People cannot separate judgement of these things from judgement of a person’s views, even if they think they can. In practice, forum posts are often judged by the views they express (“capitalism is bad” is frowned upon), and even worse, by their style of reasoning (STEM-like arguments and phrasing is much more accepted, quantification and precision are encouraged even when inappropriate). Object-level engagement is appreciated over other forms, disregarding that it is only sometimes right to engage this way.
As I see it, the vision of a rational, logical, strongly truth-seeking forum is an illusion, and this illusion is used to drive out people with more diverse backgrounds or who come from underrepresented schools of thought.
High Standards
I personally have very high standards. There are many posts I want to write, but I really want them to be thorough and convincing, and to engage with relevant materials. You can see the result—I have written none! Is this actually helpful?
I think there can be value in posts that reiterate old content, perhaps even when they leave out important bits or have problematic logic. I have two reasons:
The forum guides the movement not only through building a common knowledge base, but also through representing the growing community’s views. If, for example, 8 years ago someone had written that it’s acceptable to work for a tobacco company in order to donate to high impact charities—how would you know how many current EAs share that view? The view itself is not an empirical question, and the old post’s karma tells you nothing about this. A new post, letting the community reengage with the ideas, might.

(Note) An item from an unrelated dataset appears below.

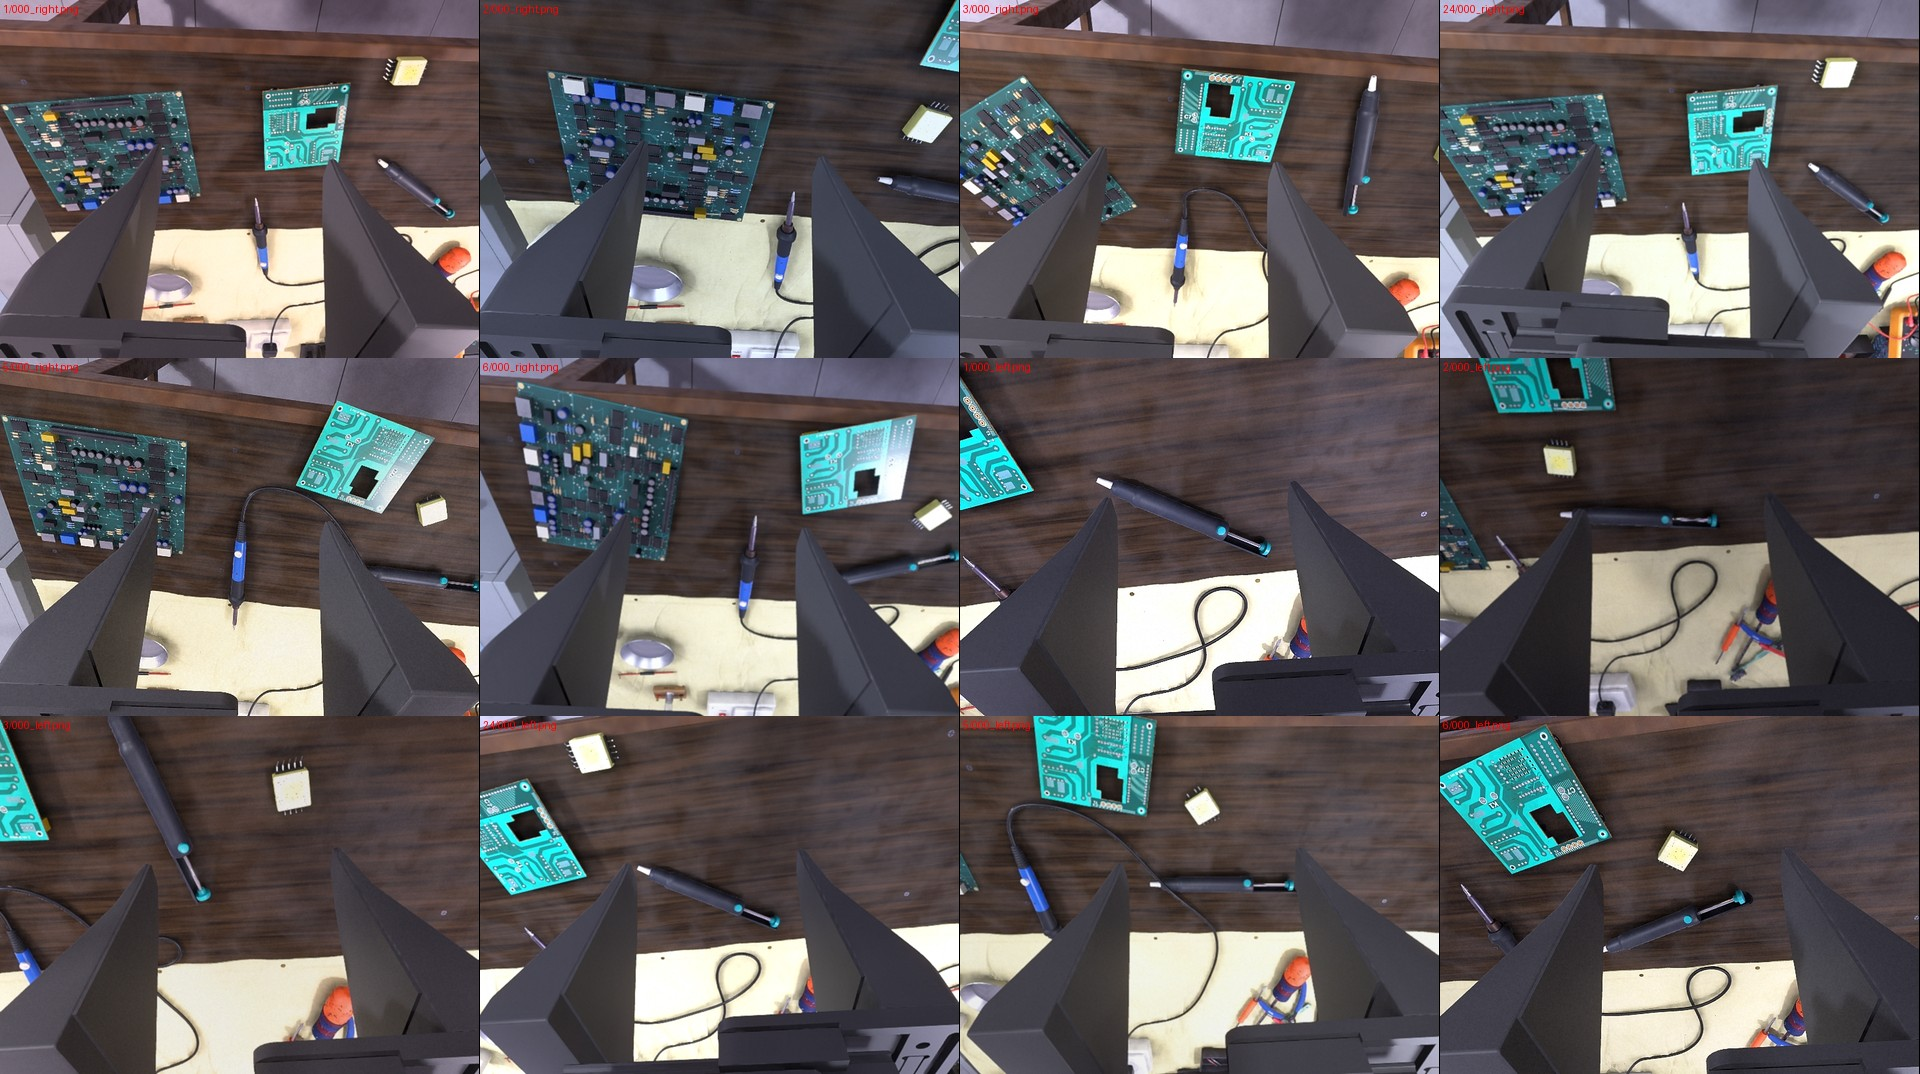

As noted in the OP and elsewhere, EAs love to criticise EA. I’m in favor of that—there are lots of problems, and we need to notice and fix them. Alas, many are noticed but then not fixed. If 8 years ago someone had written about how diversity of experience is important, but nowadays the movement is still composed almost entirely of people from Western countries, and most community building resources also go there—it means no meaningful action is being taken to fix the problem, so it needs to be reiterated.